Prognostic value of pulmonary diffusing capacity for carbon monoxide and ventilation-perfusion SPECT findings in pulmonary arterial hypertension.

Reduced pulmonary diffusing capacity for carbon monoxide (DLCO) can be observed in pulmonary arterial hypertension (PAH) and associates with increased mortality. However, the prognostic value of DLCO when corrected for haemoglobin (DLCOc), an independent modifier of DLCO, remains understudied. Additionally, the prognostic role of ventilation (V)-perfusion (Q) emission computed tomography (V/Q SPECT) findings in patients with PAH, which may concurrently be performed to rule out chronic thromboembolic pulmonary hypertension, is uncertain. A retrospective cohort study was conducted on 152 patients with PAH referred to a tertiary hospital for evaluation from January 2011 to January 2020. Lung function tests, clinical data and V/Q SPECT were ascertained. Cox regression analysis was performed to evaluate the association between DLCOc, DLCO and V/Q SPECT defects at referral with all-cause mortality. In equally adjusted Cox regression analysis, each percentage increase in DLCOc % predicted (%pred) (hazard ratio (HR) 0.97; 95% CI: 0.94-0.99) and DLCO%pred (HR 0.97; 95% CI: 0.94-0.99) was similarly associated with all-cause mortality.

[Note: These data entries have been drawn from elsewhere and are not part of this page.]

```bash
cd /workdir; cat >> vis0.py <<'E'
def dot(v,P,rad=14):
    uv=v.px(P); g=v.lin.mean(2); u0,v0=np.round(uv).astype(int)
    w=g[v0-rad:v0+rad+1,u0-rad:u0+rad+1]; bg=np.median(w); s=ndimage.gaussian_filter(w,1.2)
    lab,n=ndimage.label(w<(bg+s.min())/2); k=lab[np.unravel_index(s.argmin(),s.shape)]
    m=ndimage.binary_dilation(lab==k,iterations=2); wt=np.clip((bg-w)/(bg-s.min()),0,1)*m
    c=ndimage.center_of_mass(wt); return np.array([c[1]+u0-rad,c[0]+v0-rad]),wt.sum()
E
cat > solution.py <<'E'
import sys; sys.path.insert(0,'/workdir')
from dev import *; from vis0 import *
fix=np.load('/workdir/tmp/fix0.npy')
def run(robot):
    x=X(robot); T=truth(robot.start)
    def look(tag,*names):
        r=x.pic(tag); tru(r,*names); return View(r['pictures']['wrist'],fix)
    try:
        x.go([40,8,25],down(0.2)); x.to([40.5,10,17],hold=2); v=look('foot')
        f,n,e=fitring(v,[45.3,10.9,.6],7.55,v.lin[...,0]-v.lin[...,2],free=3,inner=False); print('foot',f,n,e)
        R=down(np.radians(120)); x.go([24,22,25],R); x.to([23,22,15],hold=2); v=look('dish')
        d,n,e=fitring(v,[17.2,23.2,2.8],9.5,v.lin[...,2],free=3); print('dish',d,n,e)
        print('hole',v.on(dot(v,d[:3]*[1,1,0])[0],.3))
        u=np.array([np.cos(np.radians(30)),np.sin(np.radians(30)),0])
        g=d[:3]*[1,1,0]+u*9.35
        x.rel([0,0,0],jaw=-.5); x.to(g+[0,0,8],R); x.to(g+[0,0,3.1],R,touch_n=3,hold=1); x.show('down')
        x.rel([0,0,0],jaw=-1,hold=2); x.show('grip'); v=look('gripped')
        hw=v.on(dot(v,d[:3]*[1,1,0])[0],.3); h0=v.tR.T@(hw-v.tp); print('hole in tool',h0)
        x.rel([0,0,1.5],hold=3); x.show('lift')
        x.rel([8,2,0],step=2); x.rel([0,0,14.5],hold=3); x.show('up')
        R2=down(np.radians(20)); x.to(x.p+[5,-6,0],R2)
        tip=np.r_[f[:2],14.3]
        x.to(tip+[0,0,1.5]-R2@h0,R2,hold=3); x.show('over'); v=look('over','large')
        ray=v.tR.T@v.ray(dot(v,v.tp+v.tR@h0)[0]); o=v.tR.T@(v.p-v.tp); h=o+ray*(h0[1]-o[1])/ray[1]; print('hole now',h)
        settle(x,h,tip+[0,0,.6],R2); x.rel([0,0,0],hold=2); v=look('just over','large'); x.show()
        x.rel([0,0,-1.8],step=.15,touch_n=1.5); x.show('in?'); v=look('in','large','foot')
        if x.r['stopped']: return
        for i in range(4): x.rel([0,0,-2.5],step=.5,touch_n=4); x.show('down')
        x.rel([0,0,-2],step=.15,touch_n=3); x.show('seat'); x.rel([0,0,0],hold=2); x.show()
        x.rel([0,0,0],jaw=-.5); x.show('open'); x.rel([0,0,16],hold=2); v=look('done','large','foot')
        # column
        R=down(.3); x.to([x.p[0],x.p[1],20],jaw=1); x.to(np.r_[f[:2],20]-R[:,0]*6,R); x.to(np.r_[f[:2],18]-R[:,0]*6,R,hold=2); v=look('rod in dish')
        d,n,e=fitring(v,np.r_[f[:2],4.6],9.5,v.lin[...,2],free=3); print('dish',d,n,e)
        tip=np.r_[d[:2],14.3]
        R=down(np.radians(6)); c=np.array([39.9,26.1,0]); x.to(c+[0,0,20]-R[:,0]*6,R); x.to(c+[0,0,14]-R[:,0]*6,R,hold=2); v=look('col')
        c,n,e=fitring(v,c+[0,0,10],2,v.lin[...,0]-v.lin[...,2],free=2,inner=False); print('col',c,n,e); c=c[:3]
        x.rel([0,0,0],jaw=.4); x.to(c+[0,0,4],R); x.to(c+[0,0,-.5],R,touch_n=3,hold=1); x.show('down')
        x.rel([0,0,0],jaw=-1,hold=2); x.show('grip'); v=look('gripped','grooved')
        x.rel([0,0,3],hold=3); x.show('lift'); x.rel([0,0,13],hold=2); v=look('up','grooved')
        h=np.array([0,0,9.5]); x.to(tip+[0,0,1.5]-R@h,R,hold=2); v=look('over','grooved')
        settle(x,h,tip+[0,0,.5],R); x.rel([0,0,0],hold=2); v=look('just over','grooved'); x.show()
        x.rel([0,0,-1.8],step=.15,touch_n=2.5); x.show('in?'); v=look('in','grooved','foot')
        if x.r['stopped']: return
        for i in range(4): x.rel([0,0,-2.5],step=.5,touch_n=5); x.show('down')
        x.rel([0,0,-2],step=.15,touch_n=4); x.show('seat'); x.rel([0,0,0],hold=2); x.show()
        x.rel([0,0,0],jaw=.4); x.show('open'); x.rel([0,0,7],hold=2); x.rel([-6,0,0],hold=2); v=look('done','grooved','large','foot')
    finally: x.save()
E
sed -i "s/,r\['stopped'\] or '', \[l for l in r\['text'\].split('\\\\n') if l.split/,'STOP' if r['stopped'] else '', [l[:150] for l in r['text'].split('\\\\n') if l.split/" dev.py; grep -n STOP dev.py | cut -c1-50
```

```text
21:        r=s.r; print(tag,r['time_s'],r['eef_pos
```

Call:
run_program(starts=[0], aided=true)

There was no detectable difference in area under the curve for prediction of all-cause mortality by DLCOc%pred and DLCO%pred (C-index 0.71 and 0.72, respectively, P = 0.85 for difference). None of the defects noted on V/Q SPECT were significantly associated with mortality, but mismatched defects were associated with lower values of DLCOc%pred and DLCO%pred. DLCOc%pred and DLCO%pred perform equally as prognostic markers in PAH, supporting the use of either metric when available for prognostic stratification.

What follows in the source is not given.